By seven-forty the two assaulting brigades of the 15th Division had left
the trenches and were in the open. Shriller than the scream of shells
above them was the skirl of pipes, going with them. The Pipe Major of the
8th Gordons was badly wounded, but refused to be touched until the other
men were tended. He was a giant, too big for a stretcher, and had to be
carried back on a tarpaulin. At the dressing-station his leg was
amputated, but he died after two operations, and the Gordons mourned him.

While the Highlanders went forward with their pipes, two brigades of the
Londoners, on their right, were advancing in the direction of the long,
double slag heap, southwest of Loos, called the Double Crassier. Some of
them were blowing mouth-organs, playing the music-hall song of “Hullo,
hullo, it’s a different girl again!” and the “Robert E. Lee,” until one
after another a musician fell in a crumpled heap. Shrapnel burst over
them, and here and there shells plowed up the earth where they were
trudging. On the right of the Londoners the French still stayed in their
trenches—their own attack was postponed until midday—and they
cheered the London men, as they went forward, with cries of, “Vivent les
Angdais!” “A mort—les Boches!” It was they who saw one man kicking a
football in advance of the others.

“He is mad!” they said. “The poor boy is a lunatic!”

“He is not mad,” said a French officer who had lived in England. “It is a
beau geste. He is a sportsman scornful of death. That is the British
sport.”

It was a London Irishman dribbling a football toward the goal, and he held
it for fourteen hundred yards—the best-kicked goal in history.

Many men fell in the five hundred yards of No Man’s Land.
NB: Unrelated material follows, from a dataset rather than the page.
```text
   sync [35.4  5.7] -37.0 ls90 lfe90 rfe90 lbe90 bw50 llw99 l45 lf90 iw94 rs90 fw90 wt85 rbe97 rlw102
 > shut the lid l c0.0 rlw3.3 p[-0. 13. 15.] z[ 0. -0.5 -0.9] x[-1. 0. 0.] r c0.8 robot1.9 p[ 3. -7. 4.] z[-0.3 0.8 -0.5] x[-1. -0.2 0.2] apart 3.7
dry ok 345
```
But they were
not missed then by those who went on in waves—rather, like
molecules, separating, collecting, splitting up into smaller groups,
bunching together again, on the way to the first line of German trenches.
A glint of bayonets made a quickset hedge along the line of churned-up
earth which had been the Germans’ front—line trench. Our guns had
cut the wire or torn gaps into it. Through the broken strands went the
Londoners on the right, the Scots on the left, shouting hoarsely now. They
saw red. They were hunters of human flesh. They swarmed down into the
first long ditch, trampling over dead bodies, falling over them, clawing
the earth and scrambling up the parados, all broken and crumbled, then on
again to another ditch. Boys dropped with bullets in their brains,
throats, and bodies. German machine-guns were at work at close range.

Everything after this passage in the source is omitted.